Он у меня всегда живал, когда приезжал в Лондон. В какой-то момент ко мне приехали друзья моего отца – целая семья. Ты знаешь церковный дом. Поместить больше четырех там нельзя. Тем более, что отца Георгия и его супругу поместить где-то в углу невозможно. Он позвонил по телефону: «Я приезжаю завтра в Лондон, к вам». Я отвечаю ему: «Вы знаете, у меня сейчас нет места. Я вам заплачу за гостиницу, но я не могу вас принять». На что он говорит: «Мне не надо вашей гостиницы».
После этого он никогда со мной не разговаривал. Я писал – он не отозвался. Это был конец. Очень было больно с одной стороны, с другой стороны это показывает, почему его отзыв о некоторых русских мыслителях мог быть таким резким. Они его каким-то образом задели. Он не мог этого воспринять и отверг. Но для меня он – чудо жизни. Как он молился! Его богословие, личное, его изумительное отношение к моей матери, бабушке и мне, когда он живал в Лондоне – навсегда останется в памяти. И это как бы скрывает все остальное.
Олег Беляков: Каково было отношение отца Георгия Флоровского к автокефалии Американской Церкви?
м. А.: Я с ним об этом не говорил. Я знаю только то, что когда он поехал в Америку, он влился в эту Церковь. Но тогда она еще не была автокефальной. Она была автономной, в каком-то неопределенном положении. Константинополь ее не признавал, Русская Церковь признавала. И было не ясно.
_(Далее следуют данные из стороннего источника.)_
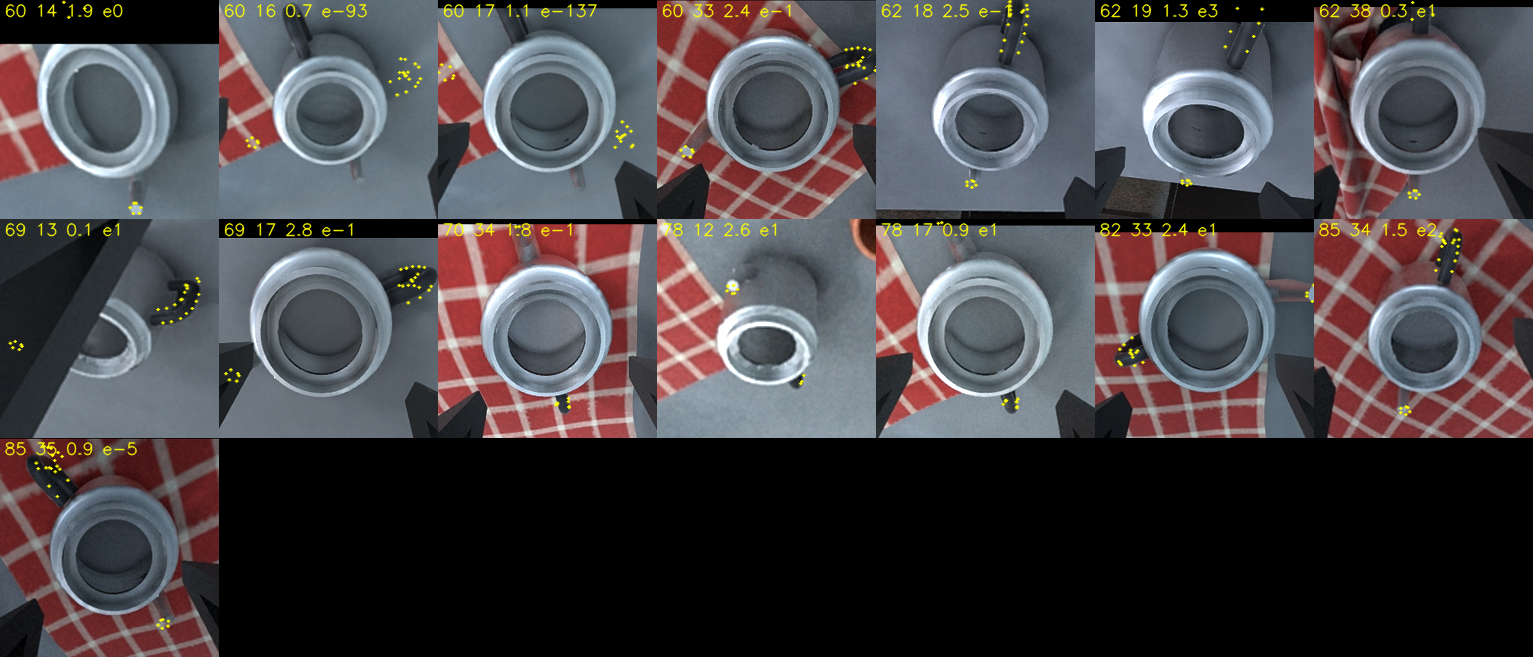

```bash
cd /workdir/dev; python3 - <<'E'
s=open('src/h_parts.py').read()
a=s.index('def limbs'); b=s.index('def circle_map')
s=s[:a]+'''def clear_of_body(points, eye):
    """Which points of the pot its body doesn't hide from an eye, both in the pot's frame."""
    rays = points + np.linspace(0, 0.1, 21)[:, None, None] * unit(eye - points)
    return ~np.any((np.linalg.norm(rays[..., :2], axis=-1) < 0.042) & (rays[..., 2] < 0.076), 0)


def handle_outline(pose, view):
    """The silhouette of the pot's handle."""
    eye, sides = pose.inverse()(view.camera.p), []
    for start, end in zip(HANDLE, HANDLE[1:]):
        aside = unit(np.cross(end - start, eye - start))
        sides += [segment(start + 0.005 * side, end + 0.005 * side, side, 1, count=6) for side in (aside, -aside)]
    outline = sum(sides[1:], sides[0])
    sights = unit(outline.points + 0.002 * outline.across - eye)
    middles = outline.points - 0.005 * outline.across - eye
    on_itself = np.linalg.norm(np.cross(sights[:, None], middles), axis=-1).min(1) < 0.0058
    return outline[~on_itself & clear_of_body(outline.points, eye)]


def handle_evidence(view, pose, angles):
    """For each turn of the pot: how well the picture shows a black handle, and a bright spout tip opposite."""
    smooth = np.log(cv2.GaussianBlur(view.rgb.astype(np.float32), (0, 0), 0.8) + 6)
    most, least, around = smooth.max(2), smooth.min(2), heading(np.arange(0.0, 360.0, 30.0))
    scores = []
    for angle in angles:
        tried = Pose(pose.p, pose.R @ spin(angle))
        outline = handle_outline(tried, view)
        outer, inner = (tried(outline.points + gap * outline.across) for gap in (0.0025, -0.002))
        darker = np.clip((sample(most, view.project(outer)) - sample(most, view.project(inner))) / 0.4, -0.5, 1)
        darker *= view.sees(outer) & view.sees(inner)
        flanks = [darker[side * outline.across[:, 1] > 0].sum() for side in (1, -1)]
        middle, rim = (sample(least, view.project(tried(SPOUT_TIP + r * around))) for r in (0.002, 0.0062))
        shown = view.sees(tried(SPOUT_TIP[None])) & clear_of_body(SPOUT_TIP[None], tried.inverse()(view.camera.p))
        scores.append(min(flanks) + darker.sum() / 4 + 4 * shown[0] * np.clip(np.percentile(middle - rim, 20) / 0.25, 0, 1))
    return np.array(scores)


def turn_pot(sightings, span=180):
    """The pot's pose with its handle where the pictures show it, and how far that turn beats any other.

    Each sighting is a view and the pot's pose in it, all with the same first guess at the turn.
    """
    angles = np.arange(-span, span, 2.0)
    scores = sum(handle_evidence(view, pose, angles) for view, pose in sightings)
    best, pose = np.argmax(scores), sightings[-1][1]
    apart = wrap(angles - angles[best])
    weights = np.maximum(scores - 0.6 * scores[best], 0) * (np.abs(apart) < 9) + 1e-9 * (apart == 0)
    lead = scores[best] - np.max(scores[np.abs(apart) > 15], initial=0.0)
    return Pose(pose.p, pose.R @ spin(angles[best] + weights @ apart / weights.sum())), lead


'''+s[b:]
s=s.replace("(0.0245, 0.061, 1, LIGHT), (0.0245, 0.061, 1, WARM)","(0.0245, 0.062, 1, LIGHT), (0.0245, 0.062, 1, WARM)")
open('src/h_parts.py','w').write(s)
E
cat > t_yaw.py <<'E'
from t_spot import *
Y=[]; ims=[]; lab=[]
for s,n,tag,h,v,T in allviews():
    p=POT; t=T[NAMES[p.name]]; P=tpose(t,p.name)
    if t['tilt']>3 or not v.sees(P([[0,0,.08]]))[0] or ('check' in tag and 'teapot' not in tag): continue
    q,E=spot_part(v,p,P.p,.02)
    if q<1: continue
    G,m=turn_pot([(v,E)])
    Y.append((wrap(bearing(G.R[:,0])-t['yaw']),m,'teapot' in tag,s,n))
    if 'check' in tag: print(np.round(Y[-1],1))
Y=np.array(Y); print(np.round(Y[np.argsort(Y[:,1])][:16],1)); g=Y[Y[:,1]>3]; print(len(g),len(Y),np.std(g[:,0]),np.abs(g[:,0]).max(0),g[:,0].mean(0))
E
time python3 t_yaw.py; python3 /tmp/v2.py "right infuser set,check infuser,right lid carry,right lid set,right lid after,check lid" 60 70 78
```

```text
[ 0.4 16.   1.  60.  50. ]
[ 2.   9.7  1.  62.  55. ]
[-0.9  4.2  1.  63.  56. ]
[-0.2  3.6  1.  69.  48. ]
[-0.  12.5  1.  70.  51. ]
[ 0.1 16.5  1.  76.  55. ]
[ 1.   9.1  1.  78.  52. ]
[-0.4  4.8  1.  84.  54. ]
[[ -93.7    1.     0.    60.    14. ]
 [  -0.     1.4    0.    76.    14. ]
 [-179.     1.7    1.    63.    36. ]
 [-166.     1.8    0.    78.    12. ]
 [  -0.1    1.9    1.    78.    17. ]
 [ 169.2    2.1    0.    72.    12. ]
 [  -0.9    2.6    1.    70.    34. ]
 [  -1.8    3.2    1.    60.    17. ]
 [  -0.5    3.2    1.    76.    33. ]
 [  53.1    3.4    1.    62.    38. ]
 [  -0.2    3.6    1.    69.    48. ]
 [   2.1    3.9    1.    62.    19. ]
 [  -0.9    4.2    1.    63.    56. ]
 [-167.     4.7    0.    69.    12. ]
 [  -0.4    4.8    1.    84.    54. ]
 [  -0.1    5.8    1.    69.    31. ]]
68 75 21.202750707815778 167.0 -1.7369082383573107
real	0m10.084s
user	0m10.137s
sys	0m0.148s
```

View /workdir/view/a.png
Но он без всякого колебания с одной стороны считал себя членом Вселенской Православной Церкви. Причем «вселенской» не обязательно означало Константинопольской. С другой стороны, он знал, что у нас сейчас в русском церковном мире или в мире, который родился из русской стихии, такая путаница, что лучше не усложнять жизнь себе и другим. Скажем, когда он приезжал в Лондон, он служил у нас, в нашей домовой церкви. Наряду с этим, он был членом Американской Церкви и одновременно в каком-то отношении под Константинополем.
о. М.: У него не было неприязни к Русской Церкви советского периода, которая наблюдается у других деятелей в Париже.
м. А.: Он спокойно относился к ней. Он считал, что Русская Церковь в плену. Что даже богословски в ней нельзя выражать правоту Православия. Поэтому он отошел в сторону, но неприязни у него не было. У него была большая любовь к Русской Церкви как таковой. Это была все-таки его Церковь. Он был священником в ней.
о. М.: Сложный человек был, большой…
м. А.: А так, по-человечески, порой было забавно. Скажем, он сидит за столом, с ним разговариваешь, а он сидит и думает. Жена его перебивает и говорит: «Отец Георгий, повтори, что я сейчас сказала!» Он повторит: «Ты сказала: отец Георгий, повтори, что я сейчас сказала!».
Алексей Ахмедов: Вы сказали, что он критиковал многих современных ему мыслителей. А были ли такие мыслители, с которыми бы он был полностью солидарен? Которые заслуживали похвалы в его глазах?
м. А.: Богословски он понимал Лосского3 безоговорочно, но также безоговорочно не понимал отца Сергия Булгакова. Это было для него самой трудной проблемой.
о. М.: У него чувство юмора было?
м. А.: Да, потому что когда он так отвечал жене, он отлично знал, что он делает. И он мог дразнить в разговоре. Но всегда дразнить серьезно, как будто он говорит нечто совсем серьезное.
Опубликовано в Сурожском листке, подготовил Олег Беляков В беседе принимал участие о. Михаил Фортунато. Примечание о Л. А. Зандере написано о. Михаилом, который лично знал Льва Александровича.
* * *
Приводится по воспоминаниям митрополита Антония.